I’ve been a Mac user on and off for twenty years. Like a lot of geeks, I gave up on Apple in the mid-90’s and started using Linux laptops. The thrill of having a Unix(-like) OS on my laptop gave way to annoyance about having to manage everything myself right about the time OS X stabilized. For the past five years or so, I’ve been using Macs again.

The point is, I like Macs but I’m not a fanboy. I’ve never before bought a Mac laptop on the day of release (though I did buy the original iPod and LCD iMac the day they came out). In fact, the only laptops I’ve ever bought before were refurbs; I’ve wanted to let other people shake out the bugs, and buy at a discount. But here I am with a new MacBook Pro, and I thought I’d let you know my impressions from the first few days using it.

First, the overall form factor. It’s slightly thinner and slightly lighter than the old MBP. The rounded bottom and aluminum unibody construction (more on that later) make it much more comfortable to pick up and rest on your lap. I can’t get over the impression that it seems squarer, less wide, and smaller than the old MBP, but that’s mostly an optical illusion, as it’s a half-inch wider and deeper than the old MBP. I think the black glass frame around the display contributes to the perception of a very different size.

The trackpad is the biggest change.

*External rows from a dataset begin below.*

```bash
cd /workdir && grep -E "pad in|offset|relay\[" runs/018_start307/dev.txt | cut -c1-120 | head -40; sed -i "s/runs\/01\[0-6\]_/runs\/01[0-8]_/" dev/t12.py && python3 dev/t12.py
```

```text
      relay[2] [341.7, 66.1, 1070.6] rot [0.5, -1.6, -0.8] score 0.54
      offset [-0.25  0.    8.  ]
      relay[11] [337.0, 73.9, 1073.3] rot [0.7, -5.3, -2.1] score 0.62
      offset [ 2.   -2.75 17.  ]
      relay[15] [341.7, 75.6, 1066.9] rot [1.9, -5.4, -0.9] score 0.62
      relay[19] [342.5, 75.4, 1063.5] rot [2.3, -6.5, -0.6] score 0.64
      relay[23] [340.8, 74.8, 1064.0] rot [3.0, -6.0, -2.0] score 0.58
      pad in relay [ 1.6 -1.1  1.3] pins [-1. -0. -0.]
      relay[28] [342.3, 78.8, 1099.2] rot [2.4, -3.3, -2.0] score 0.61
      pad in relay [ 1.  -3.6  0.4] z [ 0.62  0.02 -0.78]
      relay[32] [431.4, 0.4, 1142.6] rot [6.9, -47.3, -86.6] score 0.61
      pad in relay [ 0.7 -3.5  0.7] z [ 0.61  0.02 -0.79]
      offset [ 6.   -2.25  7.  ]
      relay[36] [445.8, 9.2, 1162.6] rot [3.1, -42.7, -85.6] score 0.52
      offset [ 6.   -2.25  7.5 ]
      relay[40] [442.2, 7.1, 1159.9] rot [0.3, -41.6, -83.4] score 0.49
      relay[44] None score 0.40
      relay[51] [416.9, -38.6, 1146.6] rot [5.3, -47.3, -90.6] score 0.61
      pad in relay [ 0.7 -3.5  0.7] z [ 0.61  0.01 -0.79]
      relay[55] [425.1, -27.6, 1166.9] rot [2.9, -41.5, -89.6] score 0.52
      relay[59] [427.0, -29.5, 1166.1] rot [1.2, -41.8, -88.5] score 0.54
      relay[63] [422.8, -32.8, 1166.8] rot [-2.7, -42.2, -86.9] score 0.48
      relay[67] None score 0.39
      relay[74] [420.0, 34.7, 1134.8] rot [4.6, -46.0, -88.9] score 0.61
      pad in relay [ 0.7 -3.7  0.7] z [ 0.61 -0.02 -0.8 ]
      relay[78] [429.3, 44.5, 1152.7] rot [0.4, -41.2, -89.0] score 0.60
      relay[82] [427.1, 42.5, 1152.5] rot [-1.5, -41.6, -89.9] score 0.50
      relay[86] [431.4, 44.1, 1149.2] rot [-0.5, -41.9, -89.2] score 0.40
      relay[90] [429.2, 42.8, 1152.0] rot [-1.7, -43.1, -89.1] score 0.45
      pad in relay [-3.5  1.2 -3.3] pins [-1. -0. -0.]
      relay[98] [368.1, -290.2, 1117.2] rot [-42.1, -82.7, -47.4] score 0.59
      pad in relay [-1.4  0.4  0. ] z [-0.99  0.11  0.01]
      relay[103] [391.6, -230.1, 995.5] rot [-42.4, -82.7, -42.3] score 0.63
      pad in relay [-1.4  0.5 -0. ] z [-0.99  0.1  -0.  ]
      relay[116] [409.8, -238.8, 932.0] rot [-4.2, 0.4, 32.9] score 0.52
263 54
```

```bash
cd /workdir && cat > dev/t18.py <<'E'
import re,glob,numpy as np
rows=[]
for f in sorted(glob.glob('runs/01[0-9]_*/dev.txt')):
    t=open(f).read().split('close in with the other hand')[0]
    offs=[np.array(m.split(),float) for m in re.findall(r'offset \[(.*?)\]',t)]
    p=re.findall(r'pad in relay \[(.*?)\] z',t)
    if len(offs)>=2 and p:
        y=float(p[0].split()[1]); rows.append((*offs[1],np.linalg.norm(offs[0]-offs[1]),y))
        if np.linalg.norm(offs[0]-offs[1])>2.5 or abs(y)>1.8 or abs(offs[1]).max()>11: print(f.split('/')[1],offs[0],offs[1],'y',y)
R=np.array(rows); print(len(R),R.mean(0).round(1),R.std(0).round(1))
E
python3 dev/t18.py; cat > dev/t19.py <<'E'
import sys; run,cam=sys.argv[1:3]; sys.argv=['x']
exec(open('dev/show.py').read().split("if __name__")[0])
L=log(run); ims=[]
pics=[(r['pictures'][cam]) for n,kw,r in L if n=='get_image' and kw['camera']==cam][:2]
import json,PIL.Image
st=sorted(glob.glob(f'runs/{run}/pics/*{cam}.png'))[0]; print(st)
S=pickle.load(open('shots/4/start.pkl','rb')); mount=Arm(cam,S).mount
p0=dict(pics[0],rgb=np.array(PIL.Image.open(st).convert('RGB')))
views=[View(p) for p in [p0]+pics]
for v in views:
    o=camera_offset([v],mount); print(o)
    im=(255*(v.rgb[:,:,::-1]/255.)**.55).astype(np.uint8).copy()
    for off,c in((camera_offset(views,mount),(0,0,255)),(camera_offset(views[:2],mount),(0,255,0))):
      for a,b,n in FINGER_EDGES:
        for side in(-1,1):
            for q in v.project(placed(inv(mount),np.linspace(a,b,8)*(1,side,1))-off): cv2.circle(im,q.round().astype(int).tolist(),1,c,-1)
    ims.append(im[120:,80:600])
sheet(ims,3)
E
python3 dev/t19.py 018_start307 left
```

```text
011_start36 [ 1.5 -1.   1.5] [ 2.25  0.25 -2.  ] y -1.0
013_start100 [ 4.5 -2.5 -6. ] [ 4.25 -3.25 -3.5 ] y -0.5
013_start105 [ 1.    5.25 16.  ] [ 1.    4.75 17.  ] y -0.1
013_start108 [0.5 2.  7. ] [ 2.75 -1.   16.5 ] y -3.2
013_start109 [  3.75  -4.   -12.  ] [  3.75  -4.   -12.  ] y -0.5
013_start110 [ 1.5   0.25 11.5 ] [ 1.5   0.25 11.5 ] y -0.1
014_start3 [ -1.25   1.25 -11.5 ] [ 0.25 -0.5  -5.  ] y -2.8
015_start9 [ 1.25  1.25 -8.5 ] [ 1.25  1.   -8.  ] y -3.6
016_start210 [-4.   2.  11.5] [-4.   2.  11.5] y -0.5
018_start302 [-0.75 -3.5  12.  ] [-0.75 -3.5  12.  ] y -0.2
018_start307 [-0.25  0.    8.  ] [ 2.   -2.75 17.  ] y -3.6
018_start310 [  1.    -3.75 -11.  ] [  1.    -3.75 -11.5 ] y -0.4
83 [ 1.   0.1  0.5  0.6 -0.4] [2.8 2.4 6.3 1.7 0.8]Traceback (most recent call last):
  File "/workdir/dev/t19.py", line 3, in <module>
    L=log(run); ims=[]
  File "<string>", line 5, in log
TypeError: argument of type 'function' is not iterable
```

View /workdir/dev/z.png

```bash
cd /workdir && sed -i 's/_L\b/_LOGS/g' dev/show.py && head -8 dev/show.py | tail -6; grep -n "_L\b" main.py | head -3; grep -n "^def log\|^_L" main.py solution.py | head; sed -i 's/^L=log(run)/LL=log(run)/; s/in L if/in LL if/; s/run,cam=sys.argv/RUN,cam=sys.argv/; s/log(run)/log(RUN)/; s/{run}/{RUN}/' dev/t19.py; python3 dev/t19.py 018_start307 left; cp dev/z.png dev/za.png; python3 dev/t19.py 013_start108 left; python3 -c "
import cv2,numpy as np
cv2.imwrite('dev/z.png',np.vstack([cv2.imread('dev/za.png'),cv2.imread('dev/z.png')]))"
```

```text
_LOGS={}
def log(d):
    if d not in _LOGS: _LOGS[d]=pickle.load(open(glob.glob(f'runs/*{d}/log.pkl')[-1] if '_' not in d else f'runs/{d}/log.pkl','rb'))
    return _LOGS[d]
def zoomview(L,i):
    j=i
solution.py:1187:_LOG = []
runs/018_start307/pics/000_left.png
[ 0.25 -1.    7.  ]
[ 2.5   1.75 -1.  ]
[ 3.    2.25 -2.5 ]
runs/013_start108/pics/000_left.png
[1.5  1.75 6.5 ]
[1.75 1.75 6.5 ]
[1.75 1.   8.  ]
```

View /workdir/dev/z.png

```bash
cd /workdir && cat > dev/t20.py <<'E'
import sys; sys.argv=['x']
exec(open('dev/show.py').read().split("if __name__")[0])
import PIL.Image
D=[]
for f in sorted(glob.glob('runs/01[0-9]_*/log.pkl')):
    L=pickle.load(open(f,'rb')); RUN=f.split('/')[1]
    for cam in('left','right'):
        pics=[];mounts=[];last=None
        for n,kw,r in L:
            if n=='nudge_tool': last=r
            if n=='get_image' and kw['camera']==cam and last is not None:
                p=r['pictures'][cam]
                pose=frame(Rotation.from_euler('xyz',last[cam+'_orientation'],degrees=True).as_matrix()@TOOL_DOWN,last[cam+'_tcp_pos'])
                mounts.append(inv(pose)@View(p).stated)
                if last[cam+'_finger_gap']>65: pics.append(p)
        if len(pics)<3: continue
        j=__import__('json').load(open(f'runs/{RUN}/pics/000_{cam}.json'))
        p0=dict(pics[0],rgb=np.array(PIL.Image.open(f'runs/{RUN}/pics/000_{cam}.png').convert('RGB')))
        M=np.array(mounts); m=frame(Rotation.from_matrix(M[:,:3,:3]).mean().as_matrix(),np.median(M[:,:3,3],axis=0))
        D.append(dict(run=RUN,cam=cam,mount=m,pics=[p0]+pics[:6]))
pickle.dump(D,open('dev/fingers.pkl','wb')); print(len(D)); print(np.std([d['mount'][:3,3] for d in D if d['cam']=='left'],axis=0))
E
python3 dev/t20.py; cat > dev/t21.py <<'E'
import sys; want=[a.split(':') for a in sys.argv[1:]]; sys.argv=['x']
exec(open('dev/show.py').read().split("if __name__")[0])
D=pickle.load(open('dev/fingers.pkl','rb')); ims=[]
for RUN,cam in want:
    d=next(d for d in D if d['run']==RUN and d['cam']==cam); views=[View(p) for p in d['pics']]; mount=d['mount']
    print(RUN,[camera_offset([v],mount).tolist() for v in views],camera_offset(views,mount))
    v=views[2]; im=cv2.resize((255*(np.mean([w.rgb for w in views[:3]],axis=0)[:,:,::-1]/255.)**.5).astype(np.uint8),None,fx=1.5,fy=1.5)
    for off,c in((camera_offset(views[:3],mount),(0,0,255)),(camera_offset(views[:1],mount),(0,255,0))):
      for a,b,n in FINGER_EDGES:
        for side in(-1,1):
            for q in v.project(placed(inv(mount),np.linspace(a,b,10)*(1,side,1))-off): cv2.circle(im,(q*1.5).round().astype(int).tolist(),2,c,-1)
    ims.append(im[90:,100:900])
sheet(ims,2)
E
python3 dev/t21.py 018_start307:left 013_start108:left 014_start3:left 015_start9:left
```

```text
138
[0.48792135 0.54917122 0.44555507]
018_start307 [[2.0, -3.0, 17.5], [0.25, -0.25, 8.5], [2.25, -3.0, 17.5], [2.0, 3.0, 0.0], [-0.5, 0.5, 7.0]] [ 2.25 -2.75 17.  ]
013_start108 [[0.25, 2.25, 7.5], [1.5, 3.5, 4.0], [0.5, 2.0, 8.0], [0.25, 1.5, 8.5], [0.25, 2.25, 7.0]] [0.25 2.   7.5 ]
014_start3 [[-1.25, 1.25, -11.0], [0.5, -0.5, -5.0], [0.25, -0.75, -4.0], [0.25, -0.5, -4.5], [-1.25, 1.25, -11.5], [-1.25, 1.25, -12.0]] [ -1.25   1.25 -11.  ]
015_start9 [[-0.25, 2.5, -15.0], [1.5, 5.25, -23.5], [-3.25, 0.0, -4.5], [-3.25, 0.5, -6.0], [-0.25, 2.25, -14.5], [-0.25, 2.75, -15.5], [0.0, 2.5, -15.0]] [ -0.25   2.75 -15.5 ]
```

It’s larger, made of glass, and—most noticeably—buttonless. I was suspicious at first, but a combination of subtle hardware and software points make it work quite nicely. First, you don’t, as you might imagine, click by tapping on the pad (though, as with prior MacBooks, you can enable that if you wish). Instead, the entire trackpad is hinged along the top, so that you click by pressing the entire pad into the body of the machine. You can click by pressing anywhere in the lower two-thirds of the pad, but it gets progressively easier the closer to the bottom you press. Second, you can’t start an action (like moving the pointer) with your fingertip on a small strip at the bottom, though if you start somewhere else, you can continue into that strip.

What all that means is that, if you just pretend that the trackpad is just like the prior ones, with a button running along the entire bottom of the pad, it acts that way. I haven’t had it click accidentally just while using it to point; the hinge is stiff enough to prevent that. And since the pad ignores actions starting in that “button zone”, I can even rest my thumb there while using my forefinger to point, just as I would have on the old MBP’s physical button, and the Mac doesn’t get confused and think I’m doing a multi-touch gesture. Very slick.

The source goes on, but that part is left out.